Pinocho. Cuentos para niños

El cuento clásico de Pinocho para leerlo con tu hijo

Detrás de todo cuento o historia infantil, siempre existe un mensaje, una reflexión y un consejo para los niños. El cuento infantil de Pinocho, un muñeco de madera que soñaba en ser un niño de verdad, nos enseña valores como el respeto, es esfuerzo, la responsabilidad y la amistad. Pinocho aprenderá a obedecer, a hacerse responsable, a no fiarse de los extraños, y a dar valor a la escuela. Y sobretodo, nos enseña el valor de la verdad. Las mentiras tienen piernas muy, pero que muy cortas.

Pinocho: un cuento para enseñar a los niños a no mentir

El cuento de Pinocho para los niños

En una vieja carpintería, Geppetto, un señor amable y simpático, terminaba un día más de trabajo dando los últimos retoques de pintura a un muñeco de madera que había construido.

Al mirarlo, pensó: ¡qué bonito me ha quedado! Y como el muñeco había sido hecho de madera de pino, Geppetto decidió llamarlo Pinocho. Aquella noche, Geppeto se fue a dormir deseando que su muñeco fuese un niño de verdad.
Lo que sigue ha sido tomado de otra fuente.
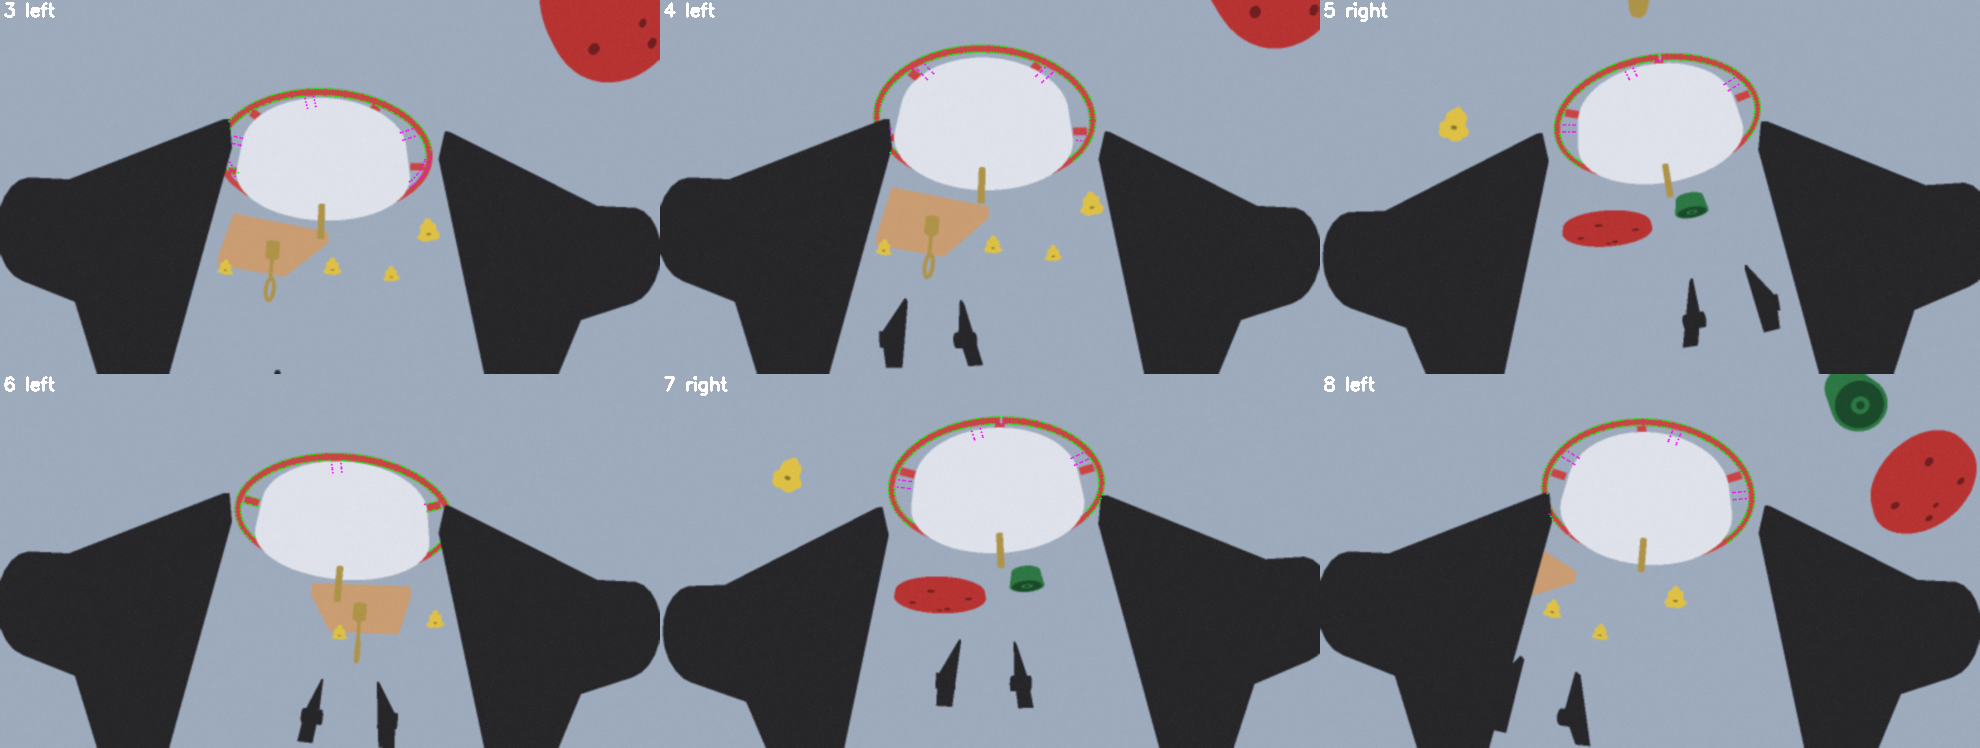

Siempre había deseado tener un hijo. Y al encontrarse profundamente dormido, llegó un hada buena y viendo a Pinocho tan bonito, quiso premiar al buen carpintero, dando, con su varita mágica, vida al muñeco.

Al día siguiente, cuando se despertó, Geppetto no daba crédito a sus ojos: Pinocho se movía, caminaba, se reía y hablaba como un niño de verdad, para alegría del viejo carpintero.

Feliz y muy satisfecho, Geppeto mandó a Pinocho a la escuela. Quería que fuese un niño muy listo y que aprendiera muchas cosas. Le acompañó su amigo Pepito Grillo, el consejero que le había dado el hada buena.

Pero, en el camino del colegio, Pinocho se hizo amigo de dos niños muy malos, siguiendo sus travesuras, e ignorando los consejos del grillito. En lugar de ir a la escuela, Pinocho decidió seguir a sus nuevos amigos, buscando aventuras no muy buenas.

Al ver esta situación, el hada buena le hechizó. Por no ir a la escuela, le colocó dos orejas de burro, y por portarse mal, le dijo que cada vez que dijera una mentira, le crecería la nariz, poniéndosele además colorada.

Pinocho acabó reconociendo que no estaba siendo bueno, y arrepentido decidió buscar a Geppetto. Supo entonces que Geppeto, al salir en su busca por el mar, había sido tragado por una enorme ballena. Pinocho, con la ayuda del grillito, se fue a la mar para rescatar al pobre viejecito.

Cuando Pinocho estuvo frente a la ballena le pidió que le devolviese a su papá, pero la ballena abrió su enorme boca y se lo tragó también a él. Dentro de la tripa de la ballena, Geppetto y Pinocho se reencontraron. Y se pusieran a pensar cómo salir de allí.

Y gracias a Pepito Grillo encontraron una salida. Hicieron una fogata. El fuego hizo estornudar a la enorme ballena, y la balsa salió volando con sus tres tripulantes.

Todos se salvaron. Pinocho volvió a casa y al colegio, y a partir de ese día siempre se comportó bien. Y en recompensa de su bondad, el hada buena lo convirtió en un niño de carne y hueso, y fueron muy felices por muchos y muchos años.

Preguntas de comprensión lectora sobr eel cuento de Pinocho

Averigua si tu hijo entendió el mensaje del cuento clásico de Pinocho. Puedes ayudarte con estas preguntas:

1. ¿Por qué se llamaba Pinocho así?

2. ¿Cuál era el deseo más grande de Geppetto?

3. ¿Quién era Pepito Grillo?

4. ¿Obedeció Pinocho a su padre?

5. ¿Qué encantamiento hizo el hada con él?

6. ¿Cómo consiguió Pinocho convertirse en un niño real?